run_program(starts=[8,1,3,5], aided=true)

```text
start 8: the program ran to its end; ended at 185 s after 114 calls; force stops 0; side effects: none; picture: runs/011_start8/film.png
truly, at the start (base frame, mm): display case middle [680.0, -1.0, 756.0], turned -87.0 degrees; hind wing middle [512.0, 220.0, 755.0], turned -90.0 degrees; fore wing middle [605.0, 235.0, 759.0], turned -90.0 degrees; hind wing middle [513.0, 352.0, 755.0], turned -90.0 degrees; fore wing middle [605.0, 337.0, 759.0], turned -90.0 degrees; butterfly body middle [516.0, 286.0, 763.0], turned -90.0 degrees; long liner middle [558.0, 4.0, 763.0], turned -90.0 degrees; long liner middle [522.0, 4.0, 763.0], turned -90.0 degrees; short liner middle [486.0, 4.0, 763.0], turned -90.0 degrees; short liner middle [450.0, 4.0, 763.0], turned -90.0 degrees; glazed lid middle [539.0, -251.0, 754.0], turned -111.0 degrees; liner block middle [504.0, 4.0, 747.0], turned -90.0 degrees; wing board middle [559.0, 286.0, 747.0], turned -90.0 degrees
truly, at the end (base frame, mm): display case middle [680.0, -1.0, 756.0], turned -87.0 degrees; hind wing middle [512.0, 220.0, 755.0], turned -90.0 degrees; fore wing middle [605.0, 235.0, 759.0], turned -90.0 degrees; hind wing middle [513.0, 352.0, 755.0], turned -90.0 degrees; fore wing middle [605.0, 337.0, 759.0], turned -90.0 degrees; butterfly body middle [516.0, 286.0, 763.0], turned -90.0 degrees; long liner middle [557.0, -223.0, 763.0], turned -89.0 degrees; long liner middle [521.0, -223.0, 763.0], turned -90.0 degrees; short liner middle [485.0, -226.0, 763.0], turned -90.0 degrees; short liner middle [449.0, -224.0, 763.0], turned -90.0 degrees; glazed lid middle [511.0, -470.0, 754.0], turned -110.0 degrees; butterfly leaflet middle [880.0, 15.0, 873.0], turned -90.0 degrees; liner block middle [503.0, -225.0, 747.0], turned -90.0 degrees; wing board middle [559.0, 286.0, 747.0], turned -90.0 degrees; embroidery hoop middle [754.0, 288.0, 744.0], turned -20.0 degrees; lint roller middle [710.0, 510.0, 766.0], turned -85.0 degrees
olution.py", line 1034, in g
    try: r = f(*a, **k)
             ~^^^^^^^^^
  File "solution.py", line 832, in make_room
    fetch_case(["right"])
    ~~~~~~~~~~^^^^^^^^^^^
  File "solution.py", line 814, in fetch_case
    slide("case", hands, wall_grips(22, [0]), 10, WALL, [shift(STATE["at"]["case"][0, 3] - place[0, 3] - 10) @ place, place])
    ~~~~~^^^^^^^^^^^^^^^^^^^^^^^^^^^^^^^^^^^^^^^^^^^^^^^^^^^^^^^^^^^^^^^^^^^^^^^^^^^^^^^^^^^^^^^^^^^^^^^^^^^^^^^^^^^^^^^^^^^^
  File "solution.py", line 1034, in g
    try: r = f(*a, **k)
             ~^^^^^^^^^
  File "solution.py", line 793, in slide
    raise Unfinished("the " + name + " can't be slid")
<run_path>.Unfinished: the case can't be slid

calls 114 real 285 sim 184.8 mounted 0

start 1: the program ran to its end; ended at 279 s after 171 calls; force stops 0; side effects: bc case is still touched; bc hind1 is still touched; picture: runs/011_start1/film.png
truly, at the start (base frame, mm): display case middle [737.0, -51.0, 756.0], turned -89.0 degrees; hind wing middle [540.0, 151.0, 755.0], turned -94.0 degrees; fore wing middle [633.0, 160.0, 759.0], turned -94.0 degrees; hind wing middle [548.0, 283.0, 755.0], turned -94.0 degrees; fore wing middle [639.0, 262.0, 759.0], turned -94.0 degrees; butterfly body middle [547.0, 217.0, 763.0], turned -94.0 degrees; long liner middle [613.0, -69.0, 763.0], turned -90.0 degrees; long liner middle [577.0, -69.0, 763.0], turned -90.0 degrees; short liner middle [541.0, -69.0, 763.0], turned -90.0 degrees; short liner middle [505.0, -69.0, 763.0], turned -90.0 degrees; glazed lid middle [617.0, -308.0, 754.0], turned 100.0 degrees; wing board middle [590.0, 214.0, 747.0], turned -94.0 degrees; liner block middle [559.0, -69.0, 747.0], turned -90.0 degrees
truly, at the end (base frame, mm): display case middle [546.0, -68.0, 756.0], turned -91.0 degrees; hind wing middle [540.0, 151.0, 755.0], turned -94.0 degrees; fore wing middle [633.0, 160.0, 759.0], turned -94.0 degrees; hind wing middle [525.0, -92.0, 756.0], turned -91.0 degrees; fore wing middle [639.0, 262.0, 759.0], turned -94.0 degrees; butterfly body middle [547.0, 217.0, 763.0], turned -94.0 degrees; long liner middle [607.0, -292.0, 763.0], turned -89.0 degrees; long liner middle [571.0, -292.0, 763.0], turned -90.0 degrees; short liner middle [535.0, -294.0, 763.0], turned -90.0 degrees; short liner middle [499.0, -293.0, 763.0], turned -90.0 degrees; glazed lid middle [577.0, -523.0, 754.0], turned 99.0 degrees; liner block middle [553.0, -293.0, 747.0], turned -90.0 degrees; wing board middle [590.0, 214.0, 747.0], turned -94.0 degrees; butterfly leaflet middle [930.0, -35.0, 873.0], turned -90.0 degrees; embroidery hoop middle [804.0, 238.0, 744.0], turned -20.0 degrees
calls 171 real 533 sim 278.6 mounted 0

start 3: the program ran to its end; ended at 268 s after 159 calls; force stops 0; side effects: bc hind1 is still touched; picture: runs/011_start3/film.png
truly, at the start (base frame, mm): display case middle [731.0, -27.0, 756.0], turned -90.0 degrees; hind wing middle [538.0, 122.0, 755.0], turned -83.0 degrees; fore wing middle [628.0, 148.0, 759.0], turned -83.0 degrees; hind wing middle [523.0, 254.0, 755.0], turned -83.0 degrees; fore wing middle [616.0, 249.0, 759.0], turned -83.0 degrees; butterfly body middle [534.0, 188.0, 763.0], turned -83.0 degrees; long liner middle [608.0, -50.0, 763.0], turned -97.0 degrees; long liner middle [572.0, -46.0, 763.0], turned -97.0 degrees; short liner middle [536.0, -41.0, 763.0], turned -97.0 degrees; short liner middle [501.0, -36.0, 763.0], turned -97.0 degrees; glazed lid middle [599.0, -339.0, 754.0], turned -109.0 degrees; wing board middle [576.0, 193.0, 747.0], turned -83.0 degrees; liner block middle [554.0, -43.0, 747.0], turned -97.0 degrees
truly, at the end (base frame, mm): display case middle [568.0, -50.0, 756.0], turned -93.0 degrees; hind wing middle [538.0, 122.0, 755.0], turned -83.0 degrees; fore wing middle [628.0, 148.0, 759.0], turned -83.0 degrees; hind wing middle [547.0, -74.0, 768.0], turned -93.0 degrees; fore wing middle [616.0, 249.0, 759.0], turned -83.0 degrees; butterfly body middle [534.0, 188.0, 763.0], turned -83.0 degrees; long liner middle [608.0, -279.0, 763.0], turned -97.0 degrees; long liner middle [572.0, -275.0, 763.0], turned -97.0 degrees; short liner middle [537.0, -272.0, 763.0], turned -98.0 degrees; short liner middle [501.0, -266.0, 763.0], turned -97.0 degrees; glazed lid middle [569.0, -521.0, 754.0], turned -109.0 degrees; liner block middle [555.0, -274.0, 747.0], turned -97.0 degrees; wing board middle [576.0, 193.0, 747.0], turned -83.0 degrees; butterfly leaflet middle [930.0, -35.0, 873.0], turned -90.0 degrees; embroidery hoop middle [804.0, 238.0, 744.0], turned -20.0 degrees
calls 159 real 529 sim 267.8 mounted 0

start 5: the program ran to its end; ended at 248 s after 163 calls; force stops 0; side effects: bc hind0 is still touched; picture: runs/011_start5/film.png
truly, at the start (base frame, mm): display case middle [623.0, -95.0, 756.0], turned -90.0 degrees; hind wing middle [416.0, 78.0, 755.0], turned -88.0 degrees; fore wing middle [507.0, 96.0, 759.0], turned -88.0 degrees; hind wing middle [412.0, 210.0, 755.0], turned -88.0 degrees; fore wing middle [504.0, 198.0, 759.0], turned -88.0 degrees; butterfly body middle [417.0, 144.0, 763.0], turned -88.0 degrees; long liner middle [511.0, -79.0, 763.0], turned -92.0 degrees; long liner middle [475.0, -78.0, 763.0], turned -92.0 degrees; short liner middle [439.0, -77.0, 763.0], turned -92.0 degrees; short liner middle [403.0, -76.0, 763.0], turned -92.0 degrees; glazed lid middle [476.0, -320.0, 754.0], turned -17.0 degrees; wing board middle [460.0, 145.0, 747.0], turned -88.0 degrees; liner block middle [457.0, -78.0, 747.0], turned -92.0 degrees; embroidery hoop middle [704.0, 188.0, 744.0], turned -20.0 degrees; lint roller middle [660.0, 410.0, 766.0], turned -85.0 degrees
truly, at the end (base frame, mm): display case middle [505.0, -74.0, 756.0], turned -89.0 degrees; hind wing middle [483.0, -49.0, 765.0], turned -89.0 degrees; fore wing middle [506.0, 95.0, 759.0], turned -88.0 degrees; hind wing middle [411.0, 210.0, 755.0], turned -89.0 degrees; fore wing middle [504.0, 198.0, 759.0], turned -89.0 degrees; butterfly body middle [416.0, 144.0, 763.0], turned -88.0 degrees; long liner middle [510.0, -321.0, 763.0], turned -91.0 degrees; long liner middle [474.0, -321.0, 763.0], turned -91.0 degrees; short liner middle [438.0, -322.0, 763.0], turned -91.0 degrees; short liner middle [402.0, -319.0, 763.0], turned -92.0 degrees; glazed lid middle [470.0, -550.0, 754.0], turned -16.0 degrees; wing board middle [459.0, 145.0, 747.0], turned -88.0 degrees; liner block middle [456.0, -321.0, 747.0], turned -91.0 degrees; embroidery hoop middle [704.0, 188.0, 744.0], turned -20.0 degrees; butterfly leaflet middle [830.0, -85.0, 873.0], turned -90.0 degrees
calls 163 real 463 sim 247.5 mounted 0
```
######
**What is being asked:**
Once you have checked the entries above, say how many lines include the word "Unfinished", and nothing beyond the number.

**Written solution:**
2